Thursday 24 October 2013 (well, 0106 Friday)— Yesterday ("yesterday") I worked with Tommy Nast on a crude Asteroids clone using HTML canvas, and today ("today") I worked with Irene Zhou on a towers of Hanoi UI and started a Snake game using jQuery and DOM manipulation. I'm sleeping over at the office tonight, having spent the evening working on Wires.

App Academy Diary, Week Five

"Getting Down to Business"

Monday 14 October 2013— I'll confess that I didn't have a productive weekend at all. No excuses; I just got distracted. You could argue (I won't, but you can) that it's perfectly healthy and fine to take some well-earned relaxation on one's days off, but even relaxation is something that can be done better or worse: hours of the latest ephemeral internet amusements are probably much less rejuvenating than hours of ... I don't know, some sort of activity that doesn't involve sitting in front of a monitor?—I presume such things still exist even if I can't remember them anymore.
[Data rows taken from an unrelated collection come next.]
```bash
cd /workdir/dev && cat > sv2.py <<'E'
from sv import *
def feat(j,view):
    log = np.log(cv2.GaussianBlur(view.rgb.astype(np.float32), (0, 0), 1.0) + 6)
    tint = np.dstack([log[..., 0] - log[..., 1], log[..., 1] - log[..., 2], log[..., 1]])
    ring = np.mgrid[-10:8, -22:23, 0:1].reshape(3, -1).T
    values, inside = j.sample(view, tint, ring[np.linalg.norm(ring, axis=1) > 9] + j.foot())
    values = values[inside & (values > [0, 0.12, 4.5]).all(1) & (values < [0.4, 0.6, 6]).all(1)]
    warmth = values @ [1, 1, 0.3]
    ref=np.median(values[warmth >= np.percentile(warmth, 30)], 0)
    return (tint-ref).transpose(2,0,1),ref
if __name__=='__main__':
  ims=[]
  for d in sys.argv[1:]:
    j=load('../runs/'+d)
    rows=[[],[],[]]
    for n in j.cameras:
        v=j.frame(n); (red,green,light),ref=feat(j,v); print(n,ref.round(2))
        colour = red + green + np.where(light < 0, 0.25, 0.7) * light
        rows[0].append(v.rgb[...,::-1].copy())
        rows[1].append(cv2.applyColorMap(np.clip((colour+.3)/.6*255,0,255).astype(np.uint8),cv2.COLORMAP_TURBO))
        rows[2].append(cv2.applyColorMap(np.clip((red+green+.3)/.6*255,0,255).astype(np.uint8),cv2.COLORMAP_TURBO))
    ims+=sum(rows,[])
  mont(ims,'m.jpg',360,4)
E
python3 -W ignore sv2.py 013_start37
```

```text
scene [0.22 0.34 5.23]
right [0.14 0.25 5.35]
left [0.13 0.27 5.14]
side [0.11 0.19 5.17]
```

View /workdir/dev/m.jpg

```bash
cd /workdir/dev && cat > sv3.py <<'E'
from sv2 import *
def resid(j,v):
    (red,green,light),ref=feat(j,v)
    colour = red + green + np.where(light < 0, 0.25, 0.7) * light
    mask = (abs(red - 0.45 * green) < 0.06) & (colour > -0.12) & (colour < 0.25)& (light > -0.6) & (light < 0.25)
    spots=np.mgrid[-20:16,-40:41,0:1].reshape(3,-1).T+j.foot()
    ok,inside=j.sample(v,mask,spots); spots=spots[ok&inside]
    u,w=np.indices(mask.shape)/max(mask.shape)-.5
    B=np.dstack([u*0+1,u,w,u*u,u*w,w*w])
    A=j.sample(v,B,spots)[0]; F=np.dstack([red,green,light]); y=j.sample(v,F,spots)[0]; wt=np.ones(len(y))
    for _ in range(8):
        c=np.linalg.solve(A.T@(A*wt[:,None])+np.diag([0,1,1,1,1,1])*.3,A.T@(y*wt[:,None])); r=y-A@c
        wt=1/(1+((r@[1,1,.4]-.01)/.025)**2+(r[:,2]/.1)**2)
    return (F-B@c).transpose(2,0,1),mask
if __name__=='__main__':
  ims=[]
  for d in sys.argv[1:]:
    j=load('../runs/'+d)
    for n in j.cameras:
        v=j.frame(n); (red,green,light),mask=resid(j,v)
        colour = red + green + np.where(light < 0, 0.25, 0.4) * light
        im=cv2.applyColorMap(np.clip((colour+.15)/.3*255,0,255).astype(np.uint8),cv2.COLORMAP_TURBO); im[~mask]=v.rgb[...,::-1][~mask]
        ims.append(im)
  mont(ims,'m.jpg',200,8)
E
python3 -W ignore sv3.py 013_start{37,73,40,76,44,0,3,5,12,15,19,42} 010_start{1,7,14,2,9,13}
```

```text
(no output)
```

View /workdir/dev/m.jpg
Still no deal in the BART contract talks; I took an evening train and slept at the office last night because we didn't know whether there would be trains in the morning. As it turns out, there were, but there likely won't be tomorrow. A moment of amusement is provided by imagining what kind of vicious and histrionic things a frustrated commuter might say if they were angry ("Curse the unions! Curse anyone who won't curse the unions! Curse anyone who won't put a light in their window and sit up all night cursing the unions! Let management fire them and hire scabs! Let hackers insert their names into the public sex-offender registry!" &c.), but in truth, I ain't even mad. (This is in accordance with policy; even if we were to suppose that I somehow knew how the labor dispute should ("should") be resolved, it would still be a waste of cognition to think about it unless we were also to suppose that people care what I think—and that's ridiculous.)

Today we did solo work on an application to keep track of musical artists and their associated albums and tracks, in the process gaining some more practice with authentication and learning about ActionMailer.

Tomorrow there's an assessment scheduled, and I really ought to have taken the time on the weekend to go through the posted practice-assessment, because I looked at it this evening, and somehow getting the specs to pass is much more difficult than I would have imagined. I may have a slight attitude problem: I tend to hold the entire idea of "studying for a test" in contempt (for surely we should study exactly the things that are worth knowing, tests merely being a instrumentally useful device for measuring what we have retained), but this is probably an error of modeling myself as having more agency than I actually have. All principles and rhetoric aside, we can predict that if I had studied for the test last week, then I wouldn't have forgotten the HAVING clause, but I didn't, so I did.

And that's terrible.

My Friend Circle

Tuesday 15 October 2013— I got all the specs to pass on the assessment with time to spare. Today's designated project was Friend Circle (!), a Google+ish thing where users can put other users in circles and share posts with them. I was scheduled to pair with Jeff Rosen, but apparently he was ill, and so I worked alone after lunch. The instructions described a somewhat ambitious project; I only got as far as letting users create circles and will have to catch up later. Associations are actually really powerful! Still no BART settlement ... and no strike, either; I decided to come home tonight, the allure of a shower and bed and privacy outweighing the travel uncertainty. Tomorrow we're going to make a very simple clone of some of the functionality of Rails itself (following up on our earlier very simple clone of some of the functionality of ActiveRecord). I guess I'll call it ... Ruby on Wires?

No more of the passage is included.